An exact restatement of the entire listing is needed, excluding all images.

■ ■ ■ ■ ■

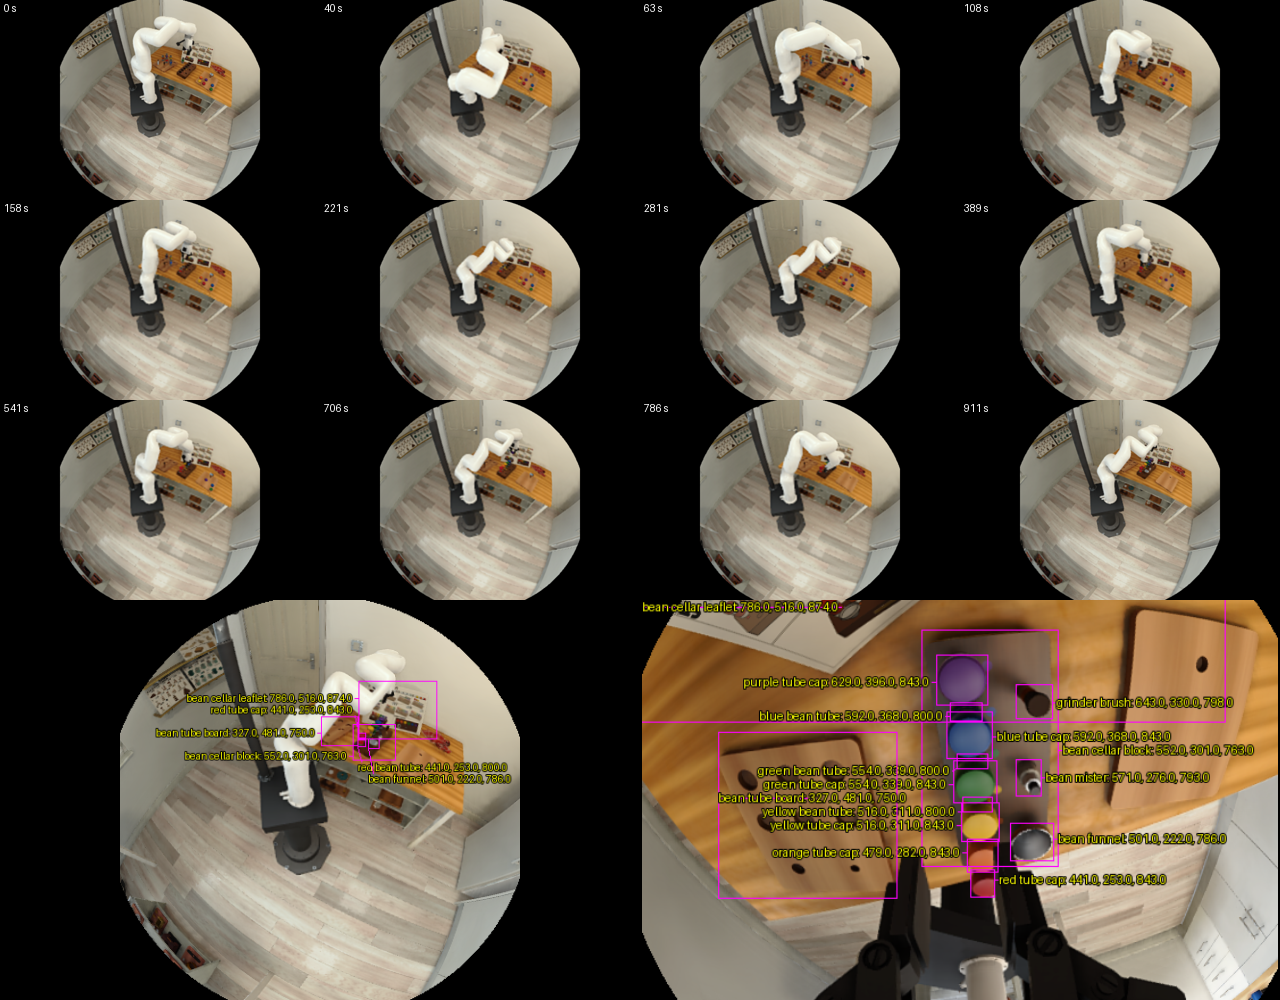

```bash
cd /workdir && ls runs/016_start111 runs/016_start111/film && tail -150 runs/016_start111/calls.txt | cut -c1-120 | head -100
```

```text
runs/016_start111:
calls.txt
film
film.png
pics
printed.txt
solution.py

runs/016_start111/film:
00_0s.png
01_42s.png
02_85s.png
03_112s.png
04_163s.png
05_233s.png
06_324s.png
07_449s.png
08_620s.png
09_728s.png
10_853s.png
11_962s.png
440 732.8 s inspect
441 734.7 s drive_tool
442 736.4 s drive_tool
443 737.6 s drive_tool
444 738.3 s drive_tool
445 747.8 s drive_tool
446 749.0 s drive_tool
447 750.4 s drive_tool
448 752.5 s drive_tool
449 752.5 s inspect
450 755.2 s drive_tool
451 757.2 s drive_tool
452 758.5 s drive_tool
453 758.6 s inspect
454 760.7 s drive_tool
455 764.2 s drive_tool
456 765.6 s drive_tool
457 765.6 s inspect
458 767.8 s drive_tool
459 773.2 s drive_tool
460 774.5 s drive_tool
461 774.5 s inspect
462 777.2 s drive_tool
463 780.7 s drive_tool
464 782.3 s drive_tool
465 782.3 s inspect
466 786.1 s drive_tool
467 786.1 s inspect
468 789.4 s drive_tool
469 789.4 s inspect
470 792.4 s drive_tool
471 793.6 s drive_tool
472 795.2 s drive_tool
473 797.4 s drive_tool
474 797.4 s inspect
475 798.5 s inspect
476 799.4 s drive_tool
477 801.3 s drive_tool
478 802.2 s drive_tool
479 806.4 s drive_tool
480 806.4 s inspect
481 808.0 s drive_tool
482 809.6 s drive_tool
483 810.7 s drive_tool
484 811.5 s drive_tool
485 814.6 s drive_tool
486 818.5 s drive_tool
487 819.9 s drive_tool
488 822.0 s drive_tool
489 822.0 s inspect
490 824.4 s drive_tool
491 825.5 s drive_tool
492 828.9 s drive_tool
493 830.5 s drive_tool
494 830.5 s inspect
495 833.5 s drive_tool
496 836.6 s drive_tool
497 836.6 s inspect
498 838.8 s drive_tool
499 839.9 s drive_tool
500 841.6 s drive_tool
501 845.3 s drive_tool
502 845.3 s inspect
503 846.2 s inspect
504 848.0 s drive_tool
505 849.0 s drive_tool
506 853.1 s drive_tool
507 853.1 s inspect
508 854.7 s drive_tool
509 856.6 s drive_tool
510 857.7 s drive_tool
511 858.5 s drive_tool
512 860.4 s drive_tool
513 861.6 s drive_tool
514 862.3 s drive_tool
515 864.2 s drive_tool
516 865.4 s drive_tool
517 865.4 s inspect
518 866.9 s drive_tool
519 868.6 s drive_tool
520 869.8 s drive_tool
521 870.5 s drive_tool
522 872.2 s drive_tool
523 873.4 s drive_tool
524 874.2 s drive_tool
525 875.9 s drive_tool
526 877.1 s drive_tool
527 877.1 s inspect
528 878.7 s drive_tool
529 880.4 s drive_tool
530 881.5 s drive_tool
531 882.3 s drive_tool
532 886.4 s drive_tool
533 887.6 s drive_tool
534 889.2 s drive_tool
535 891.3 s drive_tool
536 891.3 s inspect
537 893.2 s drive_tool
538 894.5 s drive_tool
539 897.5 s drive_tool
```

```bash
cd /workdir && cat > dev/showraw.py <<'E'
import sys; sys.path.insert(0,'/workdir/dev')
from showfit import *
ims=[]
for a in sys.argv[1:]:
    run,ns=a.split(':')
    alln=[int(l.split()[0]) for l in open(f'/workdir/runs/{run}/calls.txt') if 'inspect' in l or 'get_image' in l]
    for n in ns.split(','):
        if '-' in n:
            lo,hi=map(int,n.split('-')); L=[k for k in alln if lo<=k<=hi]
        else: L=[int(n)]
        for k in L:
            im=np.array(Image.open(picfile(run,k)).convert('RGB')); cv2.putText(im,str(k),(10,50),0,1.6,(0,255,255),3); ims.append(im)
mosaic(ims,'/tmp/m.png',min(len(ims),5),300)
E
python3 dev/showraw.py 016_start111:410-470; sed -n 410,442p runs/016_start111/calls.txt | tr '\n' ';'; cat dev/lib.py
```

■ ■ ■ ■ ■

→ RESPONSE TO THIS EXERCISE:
```bash
cd /workdir && ls runs/016_start111 runs/016_start111/film && tail -150 runs/016_start111/calls.txt | cut -c1-120 | head -100
```

```text
runs/016_start111:
calls.txt
film
film.png
pics
printed.txt
solution.py

runs/016_start111/film:
00_0s.png
01_42s.png
02_85s.png
03_112s.png
04_163s.png
05_233s.png
06_324s.png
07_449s.png
08_620s.png
09_728s.png
10_853s.png
11_962s.png
440 732.8 s inspect
441 734.7 s drive_tool
442 736.4 s drive_tool
443 737.6 s drive_tool
444 738.3 s drive_tool
445 747.8 s drive_tool
446 749.0 s drive_tool
447 750.4 s drive_tool
448 752.5 s drive_tool
449 752.5 s inspect
450 755.2 s drive_tool
451 757.2 s drive_tool
452 758.5 s drive_tool
453 758.6 s inspect
454 760.7 s drive_tool
455 764.2 s drive_tool
456 765.6 s drive_tool
457 765.6 s inspect
458 767.8 s drive_tool
459 773.2 s drive_tool
460 774.5 s drive_tool
461 774.5 s inspect
462 777.2 s drive_tool
463 780.7 s drive_tool
464 782.3 s drive_tool
465 782.3 s inspect
466 786.1 s drive_tool
467 786.1 s inspect
468 789.4 s drive_tool
469 789.4 s inspect
470 792.4 s drive_tool
471 793.6 s drive_tool
472 795.2 s drive_tool
473 797.4 s drive_tool
474 797.4 s inspect
475 798.5 s inspect
476 799.4 s drive_tool
477 801.3 s drive_tool
478 802.2 s drive_tool
479 806.4 s drive_tool
480 806.4 s inspect
481 808.0 s drive_tool
482 809.6 s drive_tool
483 810.7 s drive_tool
484 811.5 s drive_tool
485 814.6 s drive_tool
486 818.5 s drive_tool
487 819.9 s drive_tool
488 822.0 s drive_tool
489 822.0 s inspect
490 824.4 s drive_tool
491 825.5 s drive_tool
492 828.9 s drive_tool
493 830.5 s drive_tool
494 830.5 s inspect
495 833.5 s drive_tool
496 836.6 s drive_tool
497 836.6 s inspect
498 838.8 s drive_tool
499 839.9 s drive_tool
500 841.6 s drive_tool
501 845.3 s drive_tool
502 845.3 s inspect
503 846.2 s inspect
504 848.0 s drive_tool
505 849.0 s drive_tool
506 853.1 s drive_tool
507 853.1 s inspect
508 854.7 s drive_tool
509 856.6 s drive_tool
510 857.7 s drive_tool
511 858.5 s drive_tool
512 860.4 s drive_tool
513 861.6 s drive_tool
514 862.3 s drive_tool
515 864.2 s drive_tool
516 865.4 s drive_tool
517 865.4 s inspect
518 866.9 s drive_tool
519 868.6 s drive_tool
520 869.8 s drive_tool
521 870.5 s drive_tool
522 872.2 s drive_tool
523 873.4 s drive_tool
524 874.2 s drive_tool
525 875.9 s drive_tool
526 877.1 s drive_tool
527 877.1 s inspect
528 878.7 s drive_tool
529 880.4 s drive_tool
530 881.5 s drive_tool
531 882.3 s drive_tool
532 886.4 s drive_tool
533 887.6 s drive_tool
534 889.2 s drive_tool
535 891.3 s drive_tool
536 891.3 s inspect
537 893.2 s drive_tool
538 894.5 s drive_tool
539 897.5 s drive_tool
```

```bash
cd /workdir && cat > dev/showraw.py <<'E'
import sys; sys.path.insert(0,'/workdir/dev')
from showfit import *
ims=[]
for a in sys.argv[1:]:
    run,ns=a.split(':')
    alln=[int(l.split()[0]) for l in open(f'/workdir/runs/{run}/calls.txt') if 'inspect' in l or 'get_image' in l]
    for n in ns.split(','):
        if '-' in n:
            lo,hi=map(int,n.split('-')); L=[k for k in alln if lo<=k<=hi]
        else: L=[int(n)]
        for k in L:
            im=np.array(Image.open(picfile(run,k)).convert('RGB')); cv2.putText(im,str(k),(10,50),0,1.6,(0,255,255),3); ims.append(im)
mosaic(ims,'/tmp/m.png',min(len(ims),5),300)
E
python3 dev/showraw.py 016_start111:410-470; sed -n 410,442p runs/016_start111/calls.txt | tr '\n' ';'; cat dev/lib.py
```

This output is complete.